Blending a physical reality with digital depth is something humanity has experimented with for decades. Catchy names, memorable phone numbers, short URLs, and QR codes are simple methods that guide a physical interaction to details online.

Augmented Reality (AR), Bluetooth, Near Field Communication (NFC), Radio Frequency Identification (RFID), biotech, and smart materials all take it up a notch. Each of these technologies provide a path to phygital experiences.

To spin some yarn, let’s stitch this nerdy good term into the world of fashion. Phygital clothing now has passive chips embedded behind a patch or hidden in the garment. When tapped by a phone, the tiny chip is given enough electricity to pass data. This prompts a notification that links to digital destinations. The destination may be a website just for fun, but for larger brands with dollowers, the loyalty contest is given all-new levels. Imagine the status game of a global fan base that unlocks digital assets by working together. An elbow bump from someone wearing your favorite brand can now highlight ownership and unlock gamified layers.
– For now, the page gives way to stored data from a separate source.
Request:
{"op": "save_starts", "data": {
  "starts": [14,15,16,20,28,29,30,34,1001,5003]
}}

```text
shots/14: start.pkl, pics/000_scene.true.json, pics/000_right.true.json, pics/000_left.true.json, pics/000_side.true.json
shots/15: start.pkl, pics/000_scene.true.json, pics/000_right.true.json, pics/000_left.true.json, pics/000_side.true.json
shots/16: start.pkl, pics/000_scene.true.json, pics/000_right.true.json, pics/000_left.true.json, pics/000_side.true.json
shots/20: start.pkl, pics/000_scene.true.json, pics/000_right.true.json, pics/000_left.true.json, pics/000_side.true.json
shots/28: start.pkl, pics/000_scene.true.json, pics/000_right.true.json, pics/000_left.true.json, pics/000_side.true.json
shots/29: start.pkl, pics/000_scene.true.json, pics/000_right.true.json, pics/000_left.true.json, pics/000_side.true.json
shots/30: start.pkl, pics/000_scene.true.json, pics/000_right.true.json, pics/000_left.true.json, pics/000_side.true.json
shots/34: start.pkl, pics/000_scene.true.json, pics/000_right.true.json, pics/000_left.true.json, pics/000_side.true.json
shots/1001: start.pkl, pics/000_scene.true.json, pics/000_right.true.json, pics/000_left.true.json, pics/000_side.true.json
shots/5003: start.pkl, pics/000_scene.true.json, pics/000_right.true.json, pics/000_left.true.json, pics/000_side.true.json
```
With ownership determined by code and real-time incentives connected to the owner, this nerdy good phygital term quickly becomes apart of the web3 taxonomy. That said, the flex is not about being high-tech. It’s introducing a remarkability factor.

When remarkability matters, as it often does, phygital twists offer an edge. There are endless examples of digital depth revolutionizing every industry. Computers and smartphones link a physical device to digital experiences and the first smart vending machine in 1982 would lead to an entire microcosm we call the Internet of Things (IoT). Today’s chips are cute, but nanotech (think a computer on every cell) and neurotech (think brain-computer interfacing) represent a direct line where input and output will require no physical movement. Edges dull as new becomes commonplace, so the time to get phygital is now.

As the world continues to be phygitized, more physical products will be mirrored by digitized counterparts, ownership will be obvious, and an augmented experience will be increasingly invisible as our perceived reality is reinforced by the phygital world all around us.